停電時に自動で電力供給をバックアップして賃貸でも導入可能な家庭用蓄電池「Pila」を元テスラのエンジニアが開発

テスラで家庭用蓄電池「Powerwall」のエンジニアとして勤務した経験があるコール・アッシュマン氏が、停電時に自動で家電への電力供給をバックアップし、賃貸物件でもコンセントに挿すだけで簡単に導入な家庭用蓄電池「Pila」を開発したと発表しました。
Pila Energy
https://pilaenergy.com/

アッシュマン氏は、テスラでPowerwallのエンジニアとして充放電管理やモニタリング機能を担うバックアップゲートウェイなどの開発に携わったほか、家庭全体の電気負荷の調整や停電時のバックアップを担うバッテリーパネルを展開するSPANでも製品開発を主導したと述べています。
Powerwallなどの家庭用蓄電池は、持ち家に住んでおり1万ドル(約148万円)を超える高額な料金を支払える人には適していますが、賃貸やマンションに住んでいたり、経済的にそれほど余裕がなかったりする人には手が出しにくいものです。アッシュマン氏によると、Powerwallの設置コストの50%以上はバッテリー本体ではなく、人件費や許可の取得費用といった付随するコストだとのこと。
そこでアッシュマン氏は、「より多くの人々が自宅でエネルギー安全保障にアクセスできるようにするための入り口」として、より手軽な家庭用蓄電池「Pila」を開発しました。Pilaがどのような家庭用蓄電池になっているのかは、以下の動画を見るとよくわかります。
Introducing Pila: The Simplest, Smartest Home Backup Battery - YouTube

近年は異常気象の頻発により、嵐などによる停電のリスクが高まっています。

停電が発生した場合、家中のさまざまな家電製品への電力供給がストップして日常生活に支障が出るほか、時には食品が腐ったり重要なデータが消失したりするリスクもあります。
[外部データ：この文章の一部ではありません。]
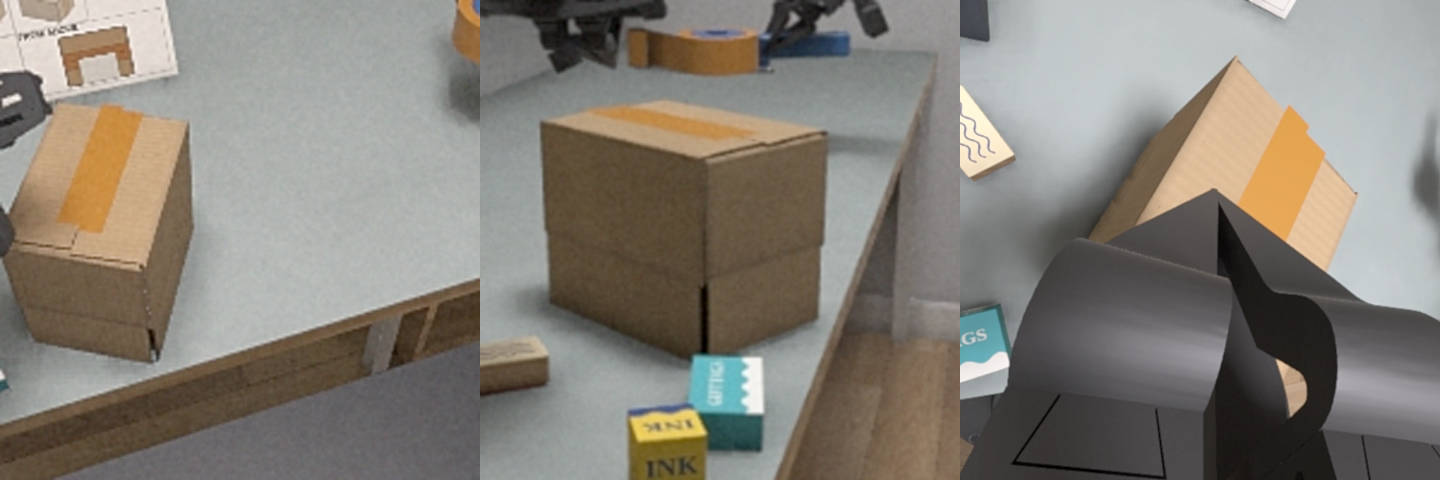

こうした場合に役立つのが、停電時の電力供給をバックアップしてくれる家庭用蓄電池です。Pilaは、誰もが停電時に「エネルギーの独立性」を維持できるようにすることを目的として開発されました。

Pilaはメッシュタイプでコンパクトな家庭用蓄電池であり、家中のさまざまな場所に設置することが可能。本体のサイズは38cm×67.5cm×8.5cmとコンパクトで、重量も20.4kgと人力で持ち運ぶことも可能なため、賃貸物件にも気軽に導入できます。

Pilaは停電時に、自動で電力供給をバックアップしてくれます。

Pila本体をアメリカで一般的な120Vのコンセントに接続し、そこにさまざまな電化製品の電源コードを挿し込めばOK。

横置きだけでなく縦置きも可能。

Pilaのバッテリー容量は1.6kWHで、USB Type-Cによる高速給電にも対応しています。接続している家電製品にどれほどの期間給電できるのかは、Pila本体のパネルに表示される仕組みです。

Pila1台が給電できる期間は製品によって異なり、冷蔵庫であれば32時間、Wi-Fiルーターであれば132時間、テレビであれば32時間ほどだとのこと。また、ノートPCであれば23回、スマートフォンであれば113回の満充電が可能とされています。

バッテリー状態はAndroidまたはiOS向けのアプリで確認可能です。

Pilaはメッシュタイプの家庭用蓄電池であり、電力網や太陽光パネルから得た電力をそれぞれが蓄え、停電時に備えます。

また、停電時のバックアップだけでなく通常時のエネルギー使用も最適化し、電気料金を節約できるとのこと。

Pilaは部屋のコンセントに挿し込むだけで使い始めることができます。

まずはPCや冷蔵庫などの重要な電化製品向けに1台だけ導入し、必要や経済状態に応じて数を増やしていくという使い方も可能です。

Pilaの通常価格は1299ドル(約19万2000円)ですが、記事作成時点では99ドル(約1万4700円)の保証金を支払うことで、先行価格の999ドル(約14万8000円)で購入できるとのこと。出荷は2025年中が予定されています。